The patient safety charity, Action Against Medical Accidents (AvMA), has submitted a proposal to ministers designed to ensure there is always a review of litigated clinical negligence cases so that lessons can be learnt from those cases and safety measures implemented to try and prevent similar events occurring again.

Background to the proposals

As an independent Charity, AvMA specialise in providing independent advice and support for patients and their families who have been affected by a lack of patient safety. AvMA provide advice through a helpline as well as offering a more intensive case worker, and an inquest support service.  AvMA are therefore well placed to have insight into the types of issues that go wrong with medical treatment and the experience of patients and their families following such incidents.

AvMA believe that much more can be done to learn lessons for the improvement of patient safety from cases that have been the subject of litigation. From my experience of representing clients in medical negligence cases, I whole heartedly agree with this.  Often clients come to us seeking compensation but also want to ensure that what has happened to them does not happen to anyone else.  As a clinical negligence solicitor, I can only work towards seeking my client’s compensation and cannot guarantee them an apology or the reassurance that steps are being put in place to improve patient safety to ensure what happened to them does not happen to anyone else, and this can be frustrating.

AvMA highlight the fact that issues giving rise to failings in healthcare, including negligence claims, frequently repeat themselves indicating that not enough is being done to address the cause of these clinical failings or to learn lessons from them. Again, I would agree with this as my colleagues and I often see similar patterns of failings in care across the cases in which we are instructed.

AvMA’s proposals

The proposals put forward by AvMA include:

1. Care providers should be obliged to demonstrate that they have recognised and acted on the lessons learned from litigation.

2. A “responsible person” at the healthcare provider should prepare a document that would be known as a “patient safety letter” setting out the breach of duty or clinical failings identified.

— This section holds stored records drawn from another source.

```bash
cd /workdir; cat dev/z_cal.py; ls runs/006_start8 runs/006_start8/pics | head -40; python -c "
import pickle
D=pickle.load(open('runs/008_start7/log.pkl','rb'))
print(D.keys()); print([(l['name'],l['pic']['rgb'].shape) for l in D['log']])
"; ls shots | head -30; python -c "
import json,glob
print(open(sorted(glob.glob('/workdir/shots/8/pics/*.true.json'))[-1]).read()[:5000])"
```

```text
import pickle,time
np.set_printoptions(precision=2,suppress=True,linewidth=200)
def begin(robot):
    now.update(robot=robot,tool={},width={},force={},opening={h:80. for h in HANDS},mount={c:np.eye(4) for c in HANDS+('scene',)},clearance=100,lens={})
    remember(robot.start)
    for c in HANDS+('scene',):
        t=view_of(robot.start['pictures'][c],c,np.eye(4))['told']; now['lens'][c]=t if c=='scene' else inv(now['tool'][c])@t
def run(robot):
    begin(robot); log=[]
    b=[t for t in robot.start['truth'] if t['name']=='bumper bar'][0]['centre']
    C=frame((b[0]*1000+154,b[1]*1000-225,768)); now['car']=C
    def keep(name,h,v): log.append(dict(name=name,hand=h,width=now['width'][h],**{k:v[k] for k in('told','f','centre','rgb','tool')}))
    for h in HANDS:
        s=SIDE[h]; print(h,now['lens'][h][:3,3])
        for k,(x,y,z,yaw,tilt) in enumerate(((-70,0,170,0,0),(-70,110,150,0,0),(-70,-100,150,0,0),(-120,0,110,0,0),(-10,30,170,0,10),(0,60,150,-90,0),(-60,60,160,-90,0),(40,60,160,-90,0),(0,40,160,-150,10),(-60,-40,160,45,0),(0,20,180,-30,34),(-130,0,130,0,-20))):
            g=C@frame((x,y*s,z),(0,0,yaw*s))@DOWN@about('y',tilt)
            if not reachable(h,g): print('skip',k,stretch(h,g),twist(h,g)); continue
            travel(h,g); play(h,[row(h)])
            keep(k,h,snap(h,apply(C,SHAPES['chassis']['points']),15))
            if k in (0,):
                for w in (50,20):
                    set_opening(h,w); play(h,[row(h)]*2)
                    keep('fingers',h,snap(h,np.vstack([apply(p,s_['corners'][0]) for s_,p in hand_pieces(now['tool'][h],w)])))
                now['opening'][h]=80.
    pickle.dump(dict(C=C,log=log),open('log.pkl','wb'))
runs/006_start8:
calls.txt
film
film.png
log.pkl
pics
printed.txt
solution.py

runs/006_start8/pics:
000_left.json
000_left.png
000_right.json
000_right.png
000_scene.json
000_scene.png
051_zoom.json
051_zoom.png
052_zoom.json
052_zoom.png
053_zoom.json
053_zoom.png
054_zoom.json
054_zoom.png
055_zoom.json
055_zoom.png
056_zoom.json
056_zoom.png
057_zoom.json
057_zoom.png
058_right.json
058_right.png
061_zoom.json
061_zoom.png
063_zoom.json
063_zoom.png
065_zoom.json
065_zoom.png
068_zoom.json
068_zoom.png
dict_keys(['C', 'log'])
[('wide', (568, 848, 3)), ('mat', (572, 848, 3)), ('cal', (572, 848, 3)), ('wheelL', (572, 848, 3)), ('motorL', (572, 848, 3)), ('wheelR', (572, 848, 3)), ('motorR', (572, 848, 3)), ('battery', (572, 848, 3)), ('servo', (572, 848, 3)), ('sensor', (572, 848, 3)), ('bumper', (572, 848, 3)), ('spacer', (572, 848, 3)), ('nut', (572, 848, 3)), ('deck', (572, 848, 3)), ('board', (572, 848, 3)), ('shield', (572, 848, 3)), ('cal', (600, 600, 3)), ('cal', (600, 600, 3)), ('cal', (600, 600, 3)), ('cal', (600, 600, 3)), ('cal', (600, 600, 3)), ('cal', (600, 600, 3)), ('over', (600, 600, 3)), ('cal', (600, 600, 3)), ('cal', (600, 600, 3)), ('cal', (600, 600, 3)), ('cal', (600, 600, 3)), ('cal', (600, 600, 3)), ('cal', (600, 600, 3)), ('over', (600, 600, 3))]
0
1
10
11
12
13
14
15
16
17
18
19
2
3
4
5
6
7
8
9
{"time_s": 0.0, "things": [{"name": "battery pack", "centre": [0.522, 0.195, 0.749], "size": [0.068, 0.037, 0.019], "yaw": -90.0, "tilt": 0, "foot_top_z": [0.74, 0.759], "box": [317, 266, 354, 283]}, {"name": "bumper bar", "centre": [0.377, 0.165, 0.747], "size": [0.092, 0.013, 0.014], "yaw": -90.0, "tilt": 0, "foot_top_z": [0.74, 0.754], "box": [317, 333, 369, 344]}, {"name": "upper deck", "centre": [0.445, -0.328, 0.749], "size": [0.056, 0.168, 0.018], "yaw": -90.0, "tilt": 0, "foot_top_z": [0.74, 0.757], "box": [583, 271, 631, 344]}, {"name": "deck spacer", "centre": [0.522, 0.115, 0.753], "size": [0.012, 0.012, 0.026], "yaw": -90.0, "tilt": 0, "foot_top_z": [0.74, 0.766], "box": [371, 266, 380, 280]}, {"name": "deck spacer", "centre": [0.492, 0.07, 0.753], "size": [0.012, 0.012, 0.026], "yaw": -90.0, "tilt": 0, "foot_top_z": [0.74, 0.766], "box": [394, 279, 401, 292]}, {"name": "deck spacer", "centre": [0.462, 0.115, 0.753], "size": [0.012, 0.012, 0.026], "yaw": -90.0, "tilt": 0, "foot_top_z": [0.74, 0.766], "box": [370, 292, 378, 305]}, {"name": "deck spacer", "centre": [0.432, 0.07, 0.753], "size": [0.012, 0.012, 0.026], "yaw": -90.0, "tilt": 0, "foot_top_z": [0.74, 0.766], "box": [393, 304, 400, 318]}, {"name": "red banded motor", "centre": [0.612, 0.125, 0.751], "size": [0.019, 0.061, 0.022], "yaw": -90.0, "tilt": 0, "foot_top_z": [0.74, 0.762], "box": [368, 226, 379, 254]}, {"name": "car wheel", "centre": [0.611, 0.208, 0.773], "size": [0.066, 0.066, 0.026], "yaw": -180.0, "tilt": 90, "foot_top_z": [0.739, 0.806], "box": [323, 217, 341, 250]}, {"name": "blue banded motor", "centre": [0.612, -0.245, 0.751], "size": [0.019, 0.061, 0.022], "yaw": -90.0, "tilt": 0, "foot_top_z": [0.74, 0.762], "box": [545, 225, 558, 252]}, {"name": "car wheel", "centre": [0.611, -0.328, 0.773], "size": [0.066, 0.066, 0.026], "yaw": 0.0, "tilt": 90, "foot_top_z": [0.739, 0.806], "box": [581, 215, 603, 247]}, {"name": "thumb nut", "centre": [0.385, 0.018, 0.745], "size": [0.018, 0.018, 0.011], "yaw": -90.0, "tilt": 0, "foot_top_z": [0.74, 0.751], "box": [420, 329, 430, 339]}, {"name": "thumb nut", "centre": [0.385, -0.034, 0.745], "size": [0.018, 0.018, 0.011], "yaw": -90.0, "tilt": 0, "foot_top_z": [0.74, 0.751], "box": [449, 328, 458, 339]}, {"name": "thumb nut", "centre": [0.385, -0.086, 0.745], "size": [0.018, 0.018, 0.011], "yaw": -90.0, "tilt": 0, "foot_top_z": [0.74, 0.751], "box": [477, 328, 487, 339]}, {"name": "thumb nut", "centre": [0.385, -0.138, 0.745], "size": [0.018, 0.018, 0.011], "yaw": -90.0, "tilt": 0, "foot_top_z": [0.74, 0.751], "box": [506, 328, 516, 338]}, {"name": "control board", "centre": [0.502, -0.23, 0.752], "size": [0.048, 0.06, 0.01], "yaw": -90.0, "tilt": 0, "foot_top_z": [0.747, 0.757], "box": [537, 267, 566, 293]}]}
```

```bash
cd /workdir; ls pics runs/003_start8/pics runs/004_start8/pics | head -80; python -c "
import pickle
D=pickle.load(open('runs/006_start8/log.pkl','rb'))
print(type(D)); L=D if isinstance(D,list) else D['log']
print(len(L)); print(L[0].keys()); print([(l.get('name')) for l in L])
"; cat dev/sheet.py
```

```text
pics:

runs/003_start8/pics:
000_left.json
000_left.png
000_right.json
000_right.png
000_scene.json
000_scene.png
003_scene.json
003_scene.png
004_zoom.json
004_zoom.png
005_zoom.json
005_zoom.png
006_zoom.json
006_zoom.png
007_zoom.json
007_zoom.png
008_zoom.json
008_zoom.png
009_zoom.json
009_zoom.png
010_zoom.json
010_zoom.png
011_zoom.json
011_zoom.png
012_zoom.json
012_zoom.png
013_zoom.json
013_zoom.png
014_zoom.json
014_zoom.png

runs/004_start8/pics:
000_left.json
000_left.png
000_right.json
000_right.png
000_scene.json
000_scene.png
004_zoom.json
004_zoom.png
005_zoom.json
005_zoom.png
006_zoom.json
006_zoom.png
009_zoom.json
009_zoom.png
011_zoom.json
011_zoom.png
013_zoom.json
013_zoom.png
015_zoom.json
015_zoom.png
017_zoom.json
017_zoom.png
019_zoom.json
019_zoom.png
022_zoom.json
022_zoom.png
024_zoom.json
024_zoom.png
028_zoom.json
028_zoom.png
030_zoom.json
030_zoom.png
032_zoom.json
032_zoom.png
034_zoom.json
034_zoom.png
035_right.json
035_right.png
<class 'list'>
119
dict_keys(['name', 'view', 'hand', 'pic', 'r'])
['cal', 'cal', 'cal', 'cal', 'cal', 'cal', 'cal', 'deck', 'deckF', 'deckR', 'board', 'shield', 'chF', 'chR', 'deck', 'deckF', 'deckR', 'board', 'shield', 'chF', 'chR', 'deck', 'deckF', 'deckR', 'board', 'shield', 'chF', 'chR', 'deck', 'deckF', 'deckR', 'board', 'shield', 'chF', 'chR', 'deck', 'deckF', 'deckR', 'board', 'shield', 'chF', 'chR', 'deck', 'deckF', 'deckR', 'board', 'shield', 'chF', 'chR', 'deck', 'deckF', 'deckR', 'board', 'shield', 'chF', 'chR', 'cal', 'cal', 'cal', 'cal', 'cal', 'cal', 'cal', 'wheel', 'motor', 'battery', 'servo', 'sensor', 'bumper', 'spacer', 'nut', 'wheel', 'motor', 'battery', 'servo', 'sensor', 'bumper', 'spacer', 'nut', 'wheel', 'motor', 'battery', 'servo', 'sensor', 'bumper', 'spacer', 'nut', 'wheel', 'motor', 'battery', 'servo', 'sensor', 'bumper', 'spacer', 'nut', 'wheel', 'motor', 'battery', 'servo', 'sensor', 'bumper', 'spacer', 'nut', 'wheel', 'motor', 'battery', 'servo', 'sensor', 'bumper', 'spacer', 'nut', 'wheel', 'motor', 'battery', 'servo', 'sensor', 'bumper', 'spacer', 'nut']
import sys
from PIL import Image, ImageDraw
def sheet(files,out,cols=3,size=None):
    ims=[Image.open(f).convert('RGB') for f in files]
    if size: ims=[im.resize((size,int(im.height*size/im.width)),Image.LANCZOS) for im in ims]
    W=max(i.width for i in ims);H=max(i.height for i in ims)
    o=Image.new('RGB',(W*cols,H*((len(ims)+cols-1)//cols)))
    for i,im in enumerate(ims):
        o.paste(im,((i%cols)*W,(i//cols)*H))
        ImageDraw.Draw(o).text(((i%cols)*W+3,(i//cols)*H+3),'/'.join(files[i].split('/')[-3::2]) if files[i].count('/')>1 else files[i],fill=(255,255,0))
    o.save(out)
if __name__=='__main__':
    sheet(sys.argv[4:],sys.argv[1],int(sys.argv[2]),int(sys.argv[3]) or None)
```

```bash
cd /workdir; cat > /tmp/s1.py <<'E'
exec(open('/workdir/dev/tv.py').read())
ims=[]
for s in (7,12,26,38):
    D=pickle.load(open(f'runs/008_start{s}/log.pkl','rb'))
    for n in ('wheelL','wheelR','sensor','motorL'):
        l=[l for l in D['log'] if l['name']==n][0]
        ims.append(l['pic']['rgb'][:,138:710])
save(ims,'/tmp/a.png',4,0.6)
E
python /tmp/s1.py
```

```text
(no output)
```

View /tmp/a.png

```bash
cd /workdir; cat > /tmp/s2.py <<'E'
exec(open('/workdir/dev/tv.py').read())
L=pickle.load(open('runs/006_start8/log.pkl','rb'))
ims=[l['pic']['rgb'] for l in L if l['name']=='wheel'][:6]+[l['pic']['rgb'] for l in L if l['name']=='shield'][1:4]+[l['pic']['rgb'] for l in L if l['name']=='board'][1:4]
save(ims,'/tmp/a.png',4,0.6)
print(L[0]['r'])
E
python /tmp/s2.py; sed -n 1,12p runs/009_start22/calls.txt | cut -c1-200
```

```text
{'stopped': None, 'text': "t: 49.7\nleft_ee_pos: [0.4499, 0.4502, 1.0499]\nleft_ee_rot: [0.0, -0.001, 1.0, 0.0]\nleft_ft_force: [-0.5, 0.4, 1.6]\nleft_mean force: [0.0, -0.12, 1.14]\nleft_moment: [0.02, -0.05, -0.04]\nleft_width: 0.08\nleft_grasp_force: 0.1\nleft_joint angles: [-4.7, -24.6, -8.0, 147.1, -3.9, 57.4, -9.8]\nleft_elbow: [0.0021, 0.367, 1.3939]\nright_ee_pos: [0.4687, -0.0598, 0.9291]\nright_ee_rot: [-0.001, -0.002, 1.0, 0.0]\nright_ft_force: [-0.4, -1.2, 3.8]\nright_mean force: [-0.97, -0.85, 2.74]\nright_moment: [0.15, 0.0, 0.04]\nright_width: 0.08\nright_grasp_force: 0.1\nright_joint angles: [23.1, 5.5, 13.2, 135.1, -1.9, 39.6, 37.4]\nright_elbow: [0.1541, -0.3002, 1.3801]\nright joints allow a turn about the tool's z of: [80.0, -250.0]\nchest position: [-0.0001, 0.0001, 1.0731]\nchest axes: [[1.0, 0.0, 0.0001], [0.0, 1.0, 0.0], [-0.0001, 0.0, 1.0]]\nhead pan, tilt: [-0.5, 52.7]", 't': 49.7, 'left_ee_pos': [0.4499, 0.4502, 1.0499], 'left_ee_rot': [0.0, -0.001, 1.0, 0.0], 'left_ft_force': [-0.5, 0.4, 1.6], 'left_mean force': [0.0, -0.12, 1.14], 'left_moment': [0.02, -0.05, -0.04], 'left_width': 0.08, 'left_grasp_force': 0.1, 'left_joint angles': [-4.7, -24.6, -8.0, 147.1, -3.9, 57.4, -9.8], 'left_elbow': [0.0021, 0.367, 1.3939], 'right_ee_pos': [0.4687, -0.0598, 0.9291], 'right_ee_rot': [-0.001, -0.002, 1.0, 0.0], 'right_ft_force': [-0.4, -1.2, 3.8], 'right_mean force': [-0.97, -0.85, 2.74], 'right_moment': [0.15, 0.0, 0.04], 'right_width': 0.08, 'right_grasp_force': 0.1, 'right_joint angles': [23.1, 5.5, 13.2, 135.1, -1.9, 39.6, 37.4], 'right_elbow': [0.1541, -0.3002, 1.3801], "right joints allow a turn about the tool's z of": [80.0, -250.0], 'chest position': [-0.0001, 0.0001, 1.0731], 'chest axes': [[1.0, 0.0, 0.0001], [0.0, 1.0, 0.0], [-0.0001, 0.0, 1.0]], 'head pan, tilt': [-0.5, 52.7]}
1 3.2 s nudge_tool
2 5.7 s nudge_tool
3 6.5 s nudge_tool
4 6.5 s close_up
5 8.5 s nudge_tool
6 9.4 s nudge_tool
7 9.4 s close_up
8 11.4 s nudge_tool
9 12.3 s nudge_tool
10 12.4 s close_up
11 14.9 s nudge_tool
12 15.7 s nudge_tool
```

3. The patient safety letter should have three functions:

  • To set out the breaches of duty or clinical failings identified so these can be addressed by the care provider;
  • To challenge how robust the care providers internal procedures have been at investigating the breaches in clinical failings and whether they should have been identified earlier;
  • The patient’s safety letter should be published by the care provider to ensure a greater degree of public accountability. Any reference to individuals would be anonymised in the letter.  Any relevant external organisations, such as the care quality commission, should be provided with a copy of each patient safety letter and consider them as part of the monitoring/regulation of the care provider.

Our experience

As I mentioned earlier, clients will often say to me at the outset of the case that a major motivation in bringing a clinical negligence case is to ensure that what happened to them does not happen to someone else. I have noted a real variation in the way NHS Trusts responds to patient safety issues.  Some Trusts will include in their ‘Root Cause Analysis’ reports steps they intend to implement to try to avoid the incidents being repeated.  However, in many of the cases I am instructed on, it remains unknown to both myself and my client whether the healthcare provider has taken on board learning points from the cases and implemented steps to ensure any failings in those cases are not repeated.

I therefore support the proposals AvMA have presented to ministers as it would seem this would establish a culture in which lessons are learnt and steps put in place to try to prevent the poor treatment we see on cases being repeated. I shall therefore be following the ministers response to the proposal with interest.